Rumi
[Jálál al-Din Rumi, Mawláná. Fihi-ma-fihi: o livro do interior. Tradução Margarita Garcia Lamelo. – Rio de Janeiro: Edições Dervish, 1993, p. 261. A partir da tradução francesa do original persa de Eva de Vitray-Meyerovitch.]
O sufismo denota um movimento místico surgido no seio do islamismo no século VIII e que se desenvolveu especialmente na Pérsia. A palavra sufi designa o capote de lã grossa usado por pobres e ascetas e logo adotado pelos primeiros praticantes dessa doutrina. Um dos maiores legados islãs para a humanidade foi, seguramente, os ensinamentos de alguns representantes desta tradição religiosa. Mawláná Rumi (1207-1273), fundador da Ordem dos Dervixes Dançantes, sobressai como um dos maiores mestres e poetas sufi.
Uma parte dos ensinamentos de Rumi foi compilada no livro intitulado Fihi-ma-fihi, ou O livro do interior. O livro é composto por 71 textos ao longo dos quais o Mestre aborda assuntos os mais diversos, a maioria exposta em forma de diálogos, pois se tata de conversas e discussões entre ele e seus discípulos.
Um dos mais belos é aquele em que o Mestre trata da palavra. A palavra, para que seja expressa, precisa de um meio, que Rumi chama de intermediário. Esse intermediário é o ato da fala. Falar, portanto, conclui, é um meio da palavra. O surpreendente, porém, está na afirmação de que, embora falar seja o meio pelo qual a palavra se manifesta, isso não constitui, entretanto, uma condição para que a palavra exista. Isso porque a “palavra”, afirma Rumi, “está perpetuamente em ti, quer a pronucies ou não” (p. 262).

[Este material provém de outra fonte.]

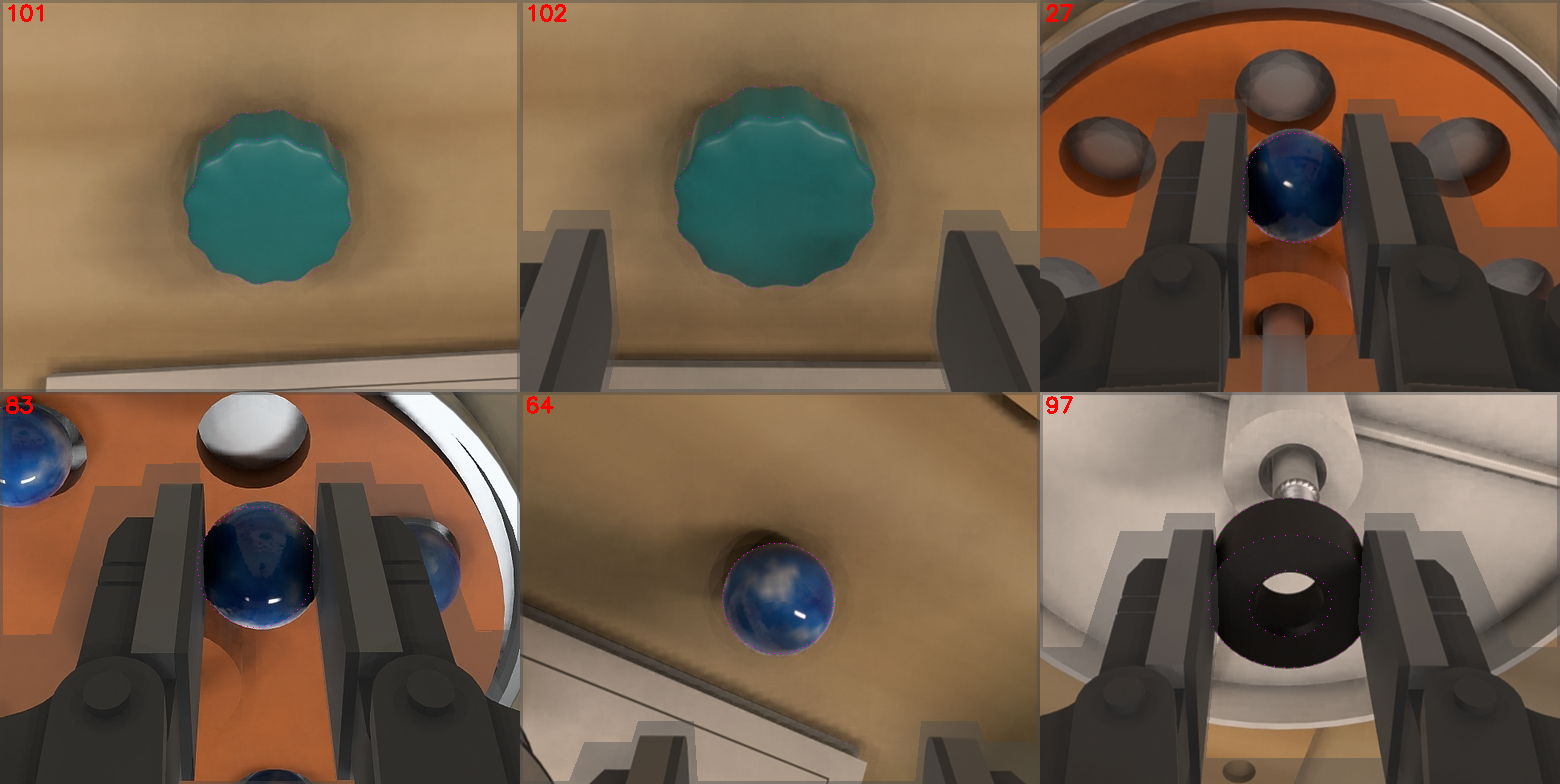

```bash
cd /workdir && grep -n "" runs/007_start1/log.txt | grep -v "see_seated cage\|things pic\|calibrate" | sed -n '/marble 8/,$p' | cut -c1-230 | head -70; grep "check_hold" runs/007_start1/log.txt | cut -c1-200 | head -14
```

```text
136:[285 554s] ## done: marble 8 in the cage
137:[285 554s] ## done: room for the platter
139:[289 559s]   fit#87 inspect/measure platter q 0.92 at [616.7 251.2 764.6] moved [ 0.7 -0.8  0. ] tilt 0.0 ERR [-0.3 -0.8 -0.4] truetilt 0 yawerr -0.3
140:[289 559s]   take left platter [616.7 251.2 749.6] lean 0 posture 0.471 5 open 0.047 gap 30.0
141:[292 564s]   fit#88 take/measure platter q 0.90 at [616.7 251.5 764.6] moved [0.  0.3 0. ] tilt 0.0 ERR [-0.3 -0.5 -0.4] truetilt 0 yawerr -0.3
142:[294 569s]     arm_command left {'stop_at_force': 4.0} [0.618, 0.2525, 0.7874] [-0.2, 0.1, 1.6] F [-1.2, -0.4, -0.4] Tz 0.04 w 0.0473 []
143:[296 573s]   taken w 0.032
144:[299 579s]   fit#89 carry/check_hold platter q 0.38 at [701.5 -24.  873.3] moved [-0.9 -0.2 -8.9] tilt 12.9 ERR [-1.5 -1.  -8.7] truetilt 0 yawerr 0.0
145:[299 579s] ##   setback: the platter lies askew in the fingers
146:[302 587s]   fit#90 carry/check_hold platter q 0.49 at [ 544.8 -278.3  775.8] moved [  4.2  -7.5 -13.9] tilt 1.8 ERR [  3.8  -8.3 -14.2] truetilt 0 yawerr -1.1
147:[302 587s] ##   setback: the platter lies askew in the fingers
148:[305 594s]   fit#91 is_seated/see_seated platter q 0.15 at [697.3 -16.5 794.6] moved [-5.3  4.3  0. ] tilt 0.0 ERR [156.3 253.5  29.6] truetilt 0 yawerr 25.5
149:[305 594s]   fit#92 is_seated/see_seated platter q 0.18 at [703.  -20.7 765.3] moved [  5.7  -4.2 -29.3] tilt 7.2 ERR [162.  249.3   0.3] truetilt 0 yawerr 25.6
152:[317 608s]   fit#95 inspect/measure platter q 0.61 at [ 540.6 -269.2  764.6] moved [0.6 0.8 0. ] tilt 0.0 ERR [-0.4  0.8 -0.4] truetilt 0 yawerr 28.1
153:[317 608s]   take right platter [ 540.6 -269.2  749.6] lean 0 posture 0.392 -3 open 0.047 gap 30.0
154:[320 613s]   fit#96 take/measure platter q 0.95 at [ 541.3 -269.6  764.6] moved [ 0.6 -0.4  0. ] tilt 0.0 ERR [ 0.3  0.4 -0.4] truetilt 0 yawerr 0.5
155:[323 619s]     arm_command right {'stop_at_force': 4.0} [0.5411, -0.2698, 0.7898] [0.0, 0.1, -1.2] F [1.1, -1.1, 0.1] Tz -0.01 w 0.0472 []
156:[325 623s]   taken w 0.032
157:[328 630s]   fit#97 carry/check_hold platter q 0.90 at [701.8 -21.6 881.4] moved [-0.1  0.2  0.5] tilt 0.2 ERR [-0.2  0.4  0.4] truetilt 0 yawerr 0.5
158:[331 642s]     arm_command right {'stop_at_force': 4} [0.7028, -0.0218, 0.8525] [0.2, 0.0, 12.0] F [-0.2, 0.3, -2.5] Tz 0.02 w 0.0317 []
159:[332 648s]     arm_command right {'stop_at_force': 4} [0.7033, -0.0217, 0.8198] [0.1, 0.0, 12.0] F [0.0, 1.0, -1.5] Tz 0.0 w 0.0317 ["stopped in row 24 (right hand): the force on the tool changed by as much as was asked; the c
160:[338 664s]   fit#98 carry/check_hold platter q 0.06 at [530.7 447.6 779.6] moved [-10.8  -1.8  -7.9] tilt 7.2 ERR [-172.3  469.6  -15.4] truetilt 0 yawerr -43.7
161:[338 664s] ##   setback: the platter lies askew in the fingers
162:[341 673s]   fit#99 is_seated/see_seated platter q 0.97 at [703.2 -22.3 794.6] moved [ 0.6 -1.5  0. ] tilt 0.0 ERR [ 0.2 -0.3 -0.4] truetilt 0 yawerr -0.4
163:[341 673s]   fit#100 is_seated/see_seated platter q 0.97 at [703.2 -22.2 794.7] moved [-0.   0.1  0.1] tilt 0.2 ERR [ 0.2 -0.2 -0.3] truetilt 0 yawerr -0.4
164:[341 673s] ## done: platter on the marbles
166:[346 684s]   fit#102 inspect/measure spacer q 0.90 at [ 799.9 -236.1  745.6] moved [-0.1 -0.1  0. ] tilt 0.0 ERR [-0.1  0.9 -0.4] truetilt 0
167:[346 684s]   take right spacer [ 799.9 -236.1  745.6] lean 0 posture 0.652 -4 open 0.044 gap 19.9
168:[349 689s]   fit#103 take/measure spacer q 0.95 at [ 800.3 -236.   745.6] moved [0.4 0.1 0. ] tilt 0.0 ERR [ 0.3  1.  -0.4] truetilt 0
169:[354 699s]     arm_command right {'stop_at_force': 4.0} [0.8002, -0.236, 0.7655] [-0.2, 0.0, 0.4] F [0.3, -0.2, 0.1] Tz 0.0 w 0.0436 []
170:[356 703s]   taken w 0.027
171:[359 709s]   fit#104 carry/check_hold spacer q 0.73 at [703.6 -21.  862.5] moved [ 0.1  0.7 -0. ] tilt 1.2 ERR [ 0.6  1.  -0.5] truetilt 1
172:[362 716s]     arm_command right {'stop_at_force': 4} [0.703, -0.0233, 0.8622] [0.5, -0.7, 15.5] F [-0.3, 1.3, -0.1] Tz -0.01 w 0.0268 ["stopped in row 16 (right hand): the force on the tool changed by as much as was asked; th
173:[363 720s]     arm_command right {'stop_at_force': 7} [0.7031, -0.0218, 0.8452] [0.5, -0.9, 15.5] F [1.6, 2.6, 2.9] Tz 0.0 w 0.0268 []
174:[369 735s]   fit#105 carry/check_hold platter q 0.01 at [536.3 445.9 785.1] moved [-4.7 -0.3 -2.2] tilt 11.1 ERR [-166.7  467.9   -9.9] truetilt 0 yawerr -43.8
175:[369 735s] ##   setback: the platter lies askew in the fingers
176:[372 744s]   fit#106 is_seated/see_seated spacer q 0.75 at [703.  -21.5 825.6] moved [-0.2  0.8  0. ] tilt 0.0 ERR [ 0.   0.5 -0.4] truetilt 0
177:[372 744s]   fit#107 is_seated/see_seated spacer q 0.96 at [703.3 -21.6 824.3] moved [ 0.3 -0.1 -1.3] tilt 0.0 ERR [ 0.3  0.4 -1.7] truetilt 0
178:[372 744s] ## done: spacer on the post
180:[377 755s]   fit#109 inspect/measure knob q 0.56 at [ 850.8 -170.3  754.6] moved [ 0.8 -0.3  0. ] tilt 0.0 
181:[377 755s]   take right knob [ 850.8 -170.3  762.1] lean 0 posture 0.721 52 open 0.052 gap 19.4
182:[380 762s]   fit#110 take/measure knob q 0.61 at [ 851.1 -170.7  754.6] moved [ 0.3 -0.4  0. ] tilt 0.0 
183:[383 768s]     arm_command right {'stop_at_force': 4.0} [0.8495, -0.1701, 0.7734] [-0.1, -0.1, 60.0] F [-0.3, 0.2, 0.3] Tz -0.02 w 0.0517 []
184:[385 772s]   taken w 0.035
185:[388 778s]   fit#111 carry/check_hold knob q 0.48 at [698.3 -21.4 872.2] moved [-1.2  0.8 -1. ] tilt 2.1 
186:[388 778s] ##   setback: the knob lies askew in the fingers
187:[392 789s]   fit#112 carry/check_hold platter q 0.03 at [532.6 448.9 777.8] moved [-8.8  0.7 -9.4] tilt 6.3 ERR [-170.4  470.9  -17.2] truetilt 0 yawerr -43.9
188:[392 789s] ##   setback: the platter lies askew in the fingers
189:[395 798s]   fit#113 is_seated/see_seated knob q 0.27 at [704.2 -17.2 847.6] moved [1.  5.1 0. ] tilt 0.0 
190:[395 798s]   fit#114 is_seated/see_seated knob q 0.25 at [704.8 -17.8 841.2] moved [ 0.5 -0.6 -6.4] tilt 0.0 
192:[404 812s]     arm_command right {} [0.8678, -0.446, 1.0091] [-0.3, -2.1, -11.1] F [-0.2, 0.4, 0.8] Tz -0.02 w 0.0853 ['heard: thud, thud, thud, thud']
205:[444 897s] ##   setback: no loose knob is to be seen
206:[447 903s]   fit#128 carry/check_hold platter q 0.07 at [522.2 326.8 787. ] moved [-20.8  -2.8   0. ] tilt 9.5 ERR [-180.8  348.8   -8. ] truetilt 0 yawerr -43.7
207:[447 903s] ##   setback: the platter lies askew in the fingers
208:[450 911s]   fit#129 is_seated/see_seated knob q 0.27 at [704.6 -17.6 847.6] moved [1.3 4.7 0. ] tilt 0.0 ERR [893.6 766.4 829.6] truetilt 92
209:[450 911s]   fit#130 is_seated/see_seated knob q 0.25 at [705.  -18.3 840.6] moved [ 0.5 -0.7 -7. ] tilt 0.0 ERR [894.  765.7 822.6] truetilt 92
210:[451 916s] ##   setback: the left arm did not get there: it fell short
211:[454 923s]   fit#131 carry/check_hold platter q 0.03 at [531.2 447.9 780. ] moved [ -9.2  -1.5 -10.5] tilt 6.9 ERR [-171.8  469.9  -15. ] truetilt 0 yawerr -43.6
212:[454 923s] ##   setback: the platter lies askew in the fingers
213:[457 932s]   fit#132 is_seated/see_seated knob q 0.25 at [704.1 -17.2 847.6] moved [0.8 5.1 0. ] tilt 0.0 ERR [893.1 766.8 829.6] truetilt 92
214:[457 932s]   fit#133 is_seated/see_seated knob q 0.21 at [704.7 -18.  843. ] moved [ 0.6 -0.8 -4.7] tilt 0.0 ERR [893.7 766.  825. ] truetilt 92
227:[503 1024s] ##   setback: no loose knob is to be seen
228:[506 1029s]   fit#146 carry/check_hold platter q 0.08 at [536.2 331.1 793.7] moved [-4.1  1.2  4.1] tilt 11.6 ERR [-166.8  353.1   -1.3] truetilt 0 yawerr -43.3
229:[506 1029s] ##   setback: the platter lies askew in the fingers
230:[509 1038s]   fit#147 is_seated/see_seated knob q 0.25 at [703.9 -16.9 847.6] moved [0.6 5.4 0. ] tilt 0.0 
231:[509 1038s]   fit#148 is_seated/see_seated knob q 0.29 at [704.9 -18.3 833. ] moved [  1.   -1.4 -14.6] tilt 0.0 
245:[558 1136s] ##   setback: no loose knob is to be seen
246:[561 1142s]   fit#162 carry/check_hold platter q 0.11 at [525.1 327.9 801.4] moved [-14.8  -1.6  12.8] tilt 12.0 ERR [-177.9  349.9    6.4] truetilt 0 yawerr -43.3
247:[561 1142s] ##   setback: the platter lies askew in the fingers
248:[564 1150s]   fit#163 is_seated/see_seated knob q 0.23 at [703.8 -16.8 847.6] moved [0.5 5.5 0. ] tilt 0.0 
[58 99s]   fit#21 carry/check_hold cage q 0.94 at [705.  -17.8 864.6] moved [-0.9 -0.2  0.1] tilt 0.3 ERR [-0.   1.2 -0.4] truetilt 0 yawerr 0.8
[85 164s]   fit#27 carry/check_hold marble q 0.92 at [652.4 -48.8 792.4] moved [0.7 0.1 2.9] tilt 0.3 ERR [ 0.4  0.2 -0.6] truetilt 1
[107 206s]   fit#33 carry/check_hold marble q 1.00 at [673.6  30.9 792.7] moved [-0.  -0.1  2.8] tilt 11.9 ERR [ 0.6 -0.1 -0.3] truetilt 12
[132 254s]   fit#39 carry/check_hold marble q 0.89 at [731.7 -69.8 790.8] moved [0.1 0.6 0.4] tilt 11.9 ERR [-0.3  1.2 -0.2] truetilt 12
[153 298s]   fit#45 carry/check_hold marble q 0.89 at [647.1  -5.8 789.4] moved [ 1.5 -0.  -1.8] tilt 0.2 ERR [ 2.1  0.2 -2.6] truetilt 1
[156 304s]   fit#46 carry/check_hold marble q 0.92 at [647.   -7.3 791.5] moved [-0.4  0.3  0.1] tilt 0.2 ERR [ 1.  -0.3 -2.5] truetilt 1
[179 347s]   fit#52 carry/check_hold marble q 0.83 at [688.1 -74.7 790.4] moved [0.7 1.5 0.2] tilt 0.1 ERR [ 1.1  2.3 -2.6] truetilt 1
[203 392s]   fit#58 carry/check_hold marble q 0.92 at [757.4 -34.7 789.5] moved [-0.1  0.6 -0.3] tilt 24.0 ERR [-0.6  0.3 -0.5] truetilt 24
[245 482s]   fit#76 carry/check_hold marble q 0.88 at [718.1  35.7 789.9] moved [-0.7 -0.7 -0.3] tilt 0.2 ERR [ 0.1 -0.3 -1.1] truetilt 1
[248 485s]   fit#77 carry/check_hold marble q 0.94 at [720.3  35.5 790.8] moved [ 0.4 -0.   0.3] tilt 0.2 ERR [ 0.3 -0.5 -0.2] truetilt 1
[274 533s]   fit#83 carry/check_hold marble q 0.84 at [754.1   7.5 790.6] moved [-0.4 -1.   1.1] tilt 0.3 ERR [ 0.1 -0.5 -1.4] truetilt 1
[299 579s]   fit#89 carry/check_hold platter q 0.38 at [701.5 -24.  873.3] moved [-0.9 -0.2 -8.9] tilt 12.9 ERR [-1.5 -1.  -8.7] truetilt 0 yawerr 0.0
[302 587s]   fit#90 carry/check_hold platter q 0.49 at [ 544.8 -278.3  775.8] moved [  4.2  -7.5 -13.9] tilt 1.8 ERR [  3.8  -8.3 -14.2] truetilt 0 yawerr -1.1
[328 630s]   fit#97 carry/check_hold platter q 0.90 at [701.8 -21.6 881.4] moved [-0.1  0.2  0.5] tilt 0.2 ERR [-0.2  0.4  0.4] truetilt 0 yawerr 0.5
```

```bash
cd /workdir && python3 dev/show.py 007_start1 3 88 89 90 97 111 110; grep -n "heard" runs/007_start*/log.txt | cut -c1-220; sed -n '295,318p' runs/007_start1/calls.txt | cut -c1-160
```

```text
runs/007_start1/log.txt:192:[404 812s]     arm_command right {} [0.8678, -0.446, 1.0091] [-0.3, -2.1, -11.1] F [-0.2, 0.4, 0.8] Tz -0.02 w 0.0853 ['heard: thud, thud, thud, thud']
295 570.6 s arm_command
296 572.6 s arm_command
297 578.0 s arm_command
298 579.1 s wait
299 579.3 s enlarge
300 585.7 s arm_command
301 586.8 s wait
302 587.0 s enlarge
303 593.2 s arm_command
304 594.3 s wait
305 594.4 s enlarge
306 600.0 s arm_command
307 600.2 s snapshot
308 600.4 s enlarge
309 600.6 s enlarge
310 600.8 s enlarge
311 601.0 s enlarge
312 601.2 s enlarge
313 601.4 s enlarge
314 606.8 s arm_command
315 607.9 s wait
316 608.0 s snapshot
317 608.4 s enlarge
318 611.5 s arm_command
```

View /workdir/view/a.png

Na verdade, o homem tende para o silêncio, aquele grande silêncio do encontro com Deus quando tu afinal cala, tudo silencia, restando apenas aquela perfeita comunhão à qual sempre se referem os grandes místicos e iniciados. É isso que leva Rumi a afirmar, concluindo com um paradoxo, pois, quer admitamos quer não, o discurso sobre Deus sempre desemboca no paradoxo:
“O homem passa por três estados. No primeiro, ele não se preocupa com Deus, ele adora e serve a todos, mulher, homem, bens, crianças, pedra, barro, mas não adora a Deus. Em seguida, quando adquire certo conhecimento e informação, ele só serve a Deus. Depois, quando avança nesse estado, ele se cala; ele não diz: ´Eu não sirvo a Deus´, nem: ´Eu sirvo a Deus´. Ele está além desses dois estados. Desses homens, nenhuma voz ecoa neste mundo. Teu Deus não está presente, nem ausente, pois Ele é o Criador da presença e da ausência” (p. 262).